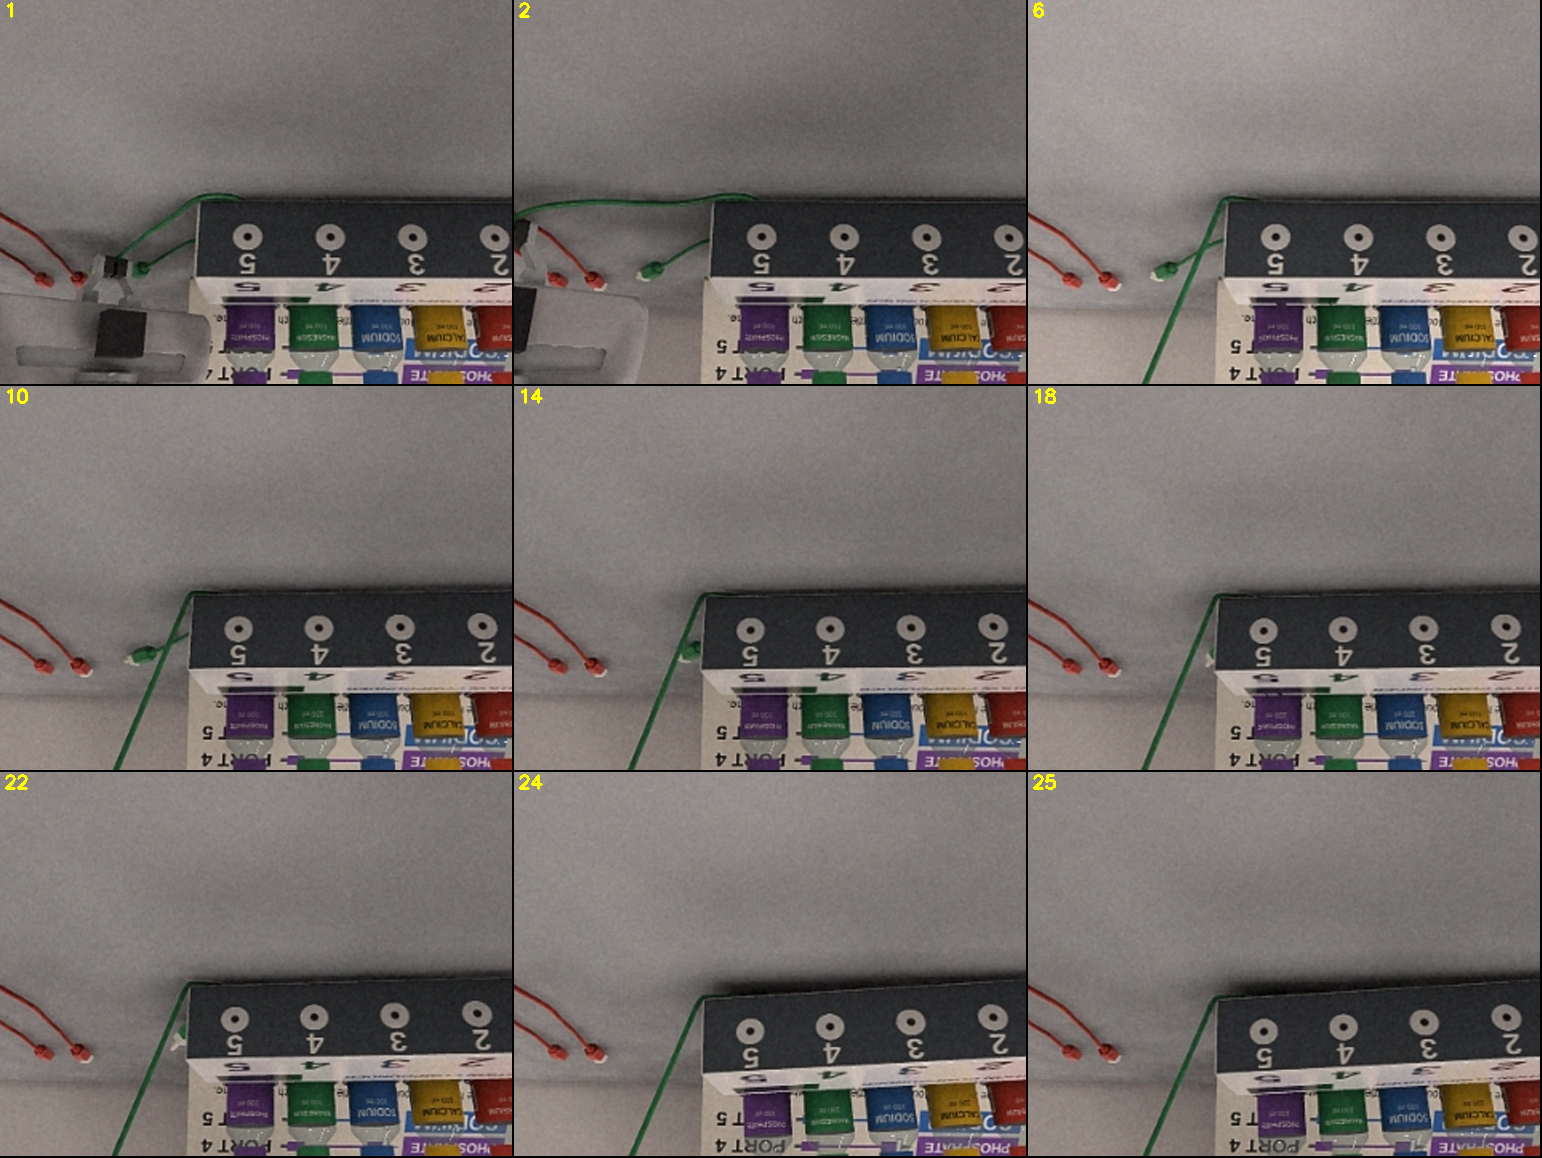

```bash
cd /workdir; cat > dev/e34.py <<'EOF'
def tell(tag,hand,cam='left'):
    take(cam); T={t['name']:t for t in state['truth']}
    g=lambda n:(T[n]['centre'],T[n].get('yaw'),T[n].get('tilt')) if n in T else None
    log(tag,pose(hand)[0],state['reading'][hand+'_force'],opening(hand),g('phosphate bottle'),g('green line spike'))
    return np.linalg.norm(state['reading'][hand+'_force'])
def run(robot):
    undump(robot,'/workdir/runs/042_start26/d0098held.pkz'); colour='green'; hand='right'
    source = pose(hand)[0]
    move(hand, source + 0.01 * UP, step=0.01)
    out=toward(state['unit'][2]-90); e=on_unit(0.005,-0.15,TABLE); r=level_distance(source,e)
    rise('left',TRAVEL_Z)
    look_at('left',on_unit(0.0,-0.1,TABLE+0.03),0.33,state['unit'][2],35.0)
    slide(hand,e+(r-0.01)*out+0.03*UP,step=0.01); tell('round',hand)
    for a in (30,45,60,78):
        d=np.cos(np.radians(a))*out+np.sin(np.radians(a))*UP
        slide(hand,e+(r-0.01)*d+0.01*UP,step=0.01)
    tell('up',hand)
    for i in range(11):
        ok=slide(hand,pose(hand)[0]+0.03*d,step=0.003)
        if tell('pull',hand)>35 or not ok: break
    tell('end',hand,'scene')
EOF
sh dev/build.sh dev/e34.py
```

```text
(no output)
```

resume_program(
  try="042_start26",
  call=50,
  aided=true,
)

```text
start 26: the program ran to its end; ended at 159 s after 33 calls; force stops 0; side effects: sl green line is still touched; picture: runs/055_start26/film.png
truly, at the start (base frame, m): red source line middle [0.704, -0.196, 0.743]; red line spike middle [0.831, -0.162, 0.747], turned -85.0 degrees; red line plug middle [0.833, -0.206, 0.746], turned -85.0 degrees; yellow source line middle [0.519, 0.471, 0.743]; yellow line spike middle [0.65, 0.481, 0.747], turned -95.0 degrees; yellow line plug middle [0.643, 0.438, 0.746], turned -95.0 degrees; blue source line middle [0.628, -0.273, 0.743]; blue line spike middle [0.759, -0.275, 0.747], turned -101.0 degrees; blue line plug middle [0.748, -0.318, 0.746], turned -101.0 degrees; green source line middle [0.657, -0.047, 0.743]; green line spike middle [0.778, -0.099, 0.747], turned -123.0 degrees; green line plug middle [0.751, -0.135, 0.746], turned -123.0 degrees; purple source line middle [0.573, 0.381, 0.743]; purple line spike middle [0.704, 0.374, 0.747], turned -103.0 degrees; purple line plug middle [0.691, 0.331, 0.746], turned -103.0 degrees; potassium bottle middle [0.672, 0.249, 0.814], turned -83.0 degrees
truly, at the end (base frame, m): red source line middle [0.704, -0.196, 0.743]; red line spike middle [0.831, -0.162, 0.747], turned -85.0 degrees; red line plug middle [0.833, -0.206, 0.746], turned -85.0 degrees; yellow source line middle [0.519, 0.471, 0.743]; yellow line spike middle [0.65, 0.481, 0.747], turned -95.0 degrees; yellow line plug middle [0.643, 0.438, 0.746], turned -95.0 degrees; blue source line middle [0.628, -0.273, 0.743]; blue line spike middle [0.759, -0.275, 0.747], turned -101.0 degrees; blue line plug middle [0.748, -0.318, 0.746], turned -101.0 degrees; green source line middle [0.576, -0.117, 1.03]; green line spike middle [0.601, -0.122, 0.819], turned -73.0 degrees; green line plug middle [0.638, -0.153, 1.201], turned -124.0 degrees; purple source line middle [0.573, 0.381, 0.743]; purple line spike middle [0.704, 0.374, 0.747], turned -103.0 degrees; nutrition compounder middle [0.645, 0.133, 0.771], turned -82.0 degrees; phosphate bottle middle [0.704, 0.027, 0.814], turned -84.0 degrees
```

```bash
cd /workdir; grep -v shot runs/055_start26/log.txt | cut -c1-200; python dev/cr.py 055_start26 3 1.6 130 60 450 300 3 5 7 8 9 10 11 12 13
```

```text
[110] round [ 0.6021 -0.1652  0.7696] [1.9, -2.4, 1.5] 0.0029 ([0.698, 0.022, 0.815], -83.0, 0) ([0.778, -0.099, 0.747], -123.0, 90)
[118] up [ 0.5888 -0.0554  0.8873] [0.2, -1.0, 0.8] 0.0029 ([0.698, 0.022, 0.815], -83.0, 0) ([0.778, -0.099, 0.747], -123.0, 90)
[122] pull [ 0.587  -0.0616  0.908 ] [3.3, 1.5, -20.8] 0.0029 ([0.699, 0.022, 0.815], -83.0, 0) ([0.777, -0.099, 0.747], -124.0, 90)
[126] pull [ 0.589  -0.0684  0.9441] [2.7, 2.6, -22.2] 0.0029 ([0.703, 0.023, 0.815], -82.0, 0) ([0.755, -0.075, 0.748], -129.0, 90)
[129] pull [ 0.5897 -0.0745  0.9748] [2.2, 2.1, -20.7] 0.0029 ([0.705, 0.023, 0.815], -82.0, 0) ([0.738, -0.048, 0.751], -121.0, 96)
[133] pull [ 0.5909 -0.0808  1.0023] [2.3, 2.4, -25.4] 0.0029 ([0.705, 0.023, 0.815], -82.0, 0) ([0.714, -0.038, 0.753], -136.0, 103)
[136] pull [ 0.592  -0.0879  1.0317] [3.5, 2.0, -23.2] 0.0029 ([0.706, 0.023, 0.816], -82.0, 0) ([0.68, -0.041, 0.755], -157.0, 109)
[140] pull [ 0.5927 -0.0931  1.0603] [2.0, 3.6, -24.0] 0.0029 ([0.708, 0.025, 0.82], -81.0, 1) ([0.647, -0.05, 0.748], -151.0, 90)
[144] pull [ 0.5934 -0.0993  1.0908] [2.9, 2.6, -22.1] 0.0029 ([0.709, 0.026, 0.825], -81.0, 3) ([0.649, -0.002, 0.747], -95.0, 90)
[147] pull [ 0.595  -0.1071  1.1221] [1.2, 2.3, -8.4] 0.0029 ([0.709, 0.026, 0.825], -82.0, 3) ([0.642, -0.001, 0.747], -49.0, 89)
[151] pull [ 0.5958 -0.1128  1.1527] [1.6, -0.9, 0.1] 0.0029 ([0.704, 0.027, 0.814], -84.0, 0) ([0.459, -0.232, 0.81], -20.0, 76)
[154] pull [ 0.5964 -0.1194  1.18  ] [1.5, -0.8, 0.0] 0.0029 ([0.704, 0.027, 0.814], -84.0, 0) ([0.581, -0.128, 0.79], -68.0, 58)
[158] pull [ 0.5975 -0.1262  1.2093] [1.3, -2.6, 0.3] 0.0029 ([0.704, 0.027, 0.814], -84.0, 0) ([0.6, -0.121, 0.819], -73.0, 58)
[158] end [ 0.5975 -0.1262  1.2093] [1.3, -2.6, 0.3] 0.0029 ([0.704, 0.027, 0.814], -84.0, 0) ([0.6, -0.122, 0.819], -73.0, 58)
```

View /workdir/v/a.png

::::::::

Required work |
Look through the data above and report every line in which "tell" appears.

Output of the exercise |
def tell(tag,hand,cam='left'):
    slide(hand,e+(r-0.01)*out+0.03*UP,step=0.01); tell('round',hand)
    tell('up',hand)
        if tell('pull',hand)>35 or not ok: break
    tell('end',hand,'scene')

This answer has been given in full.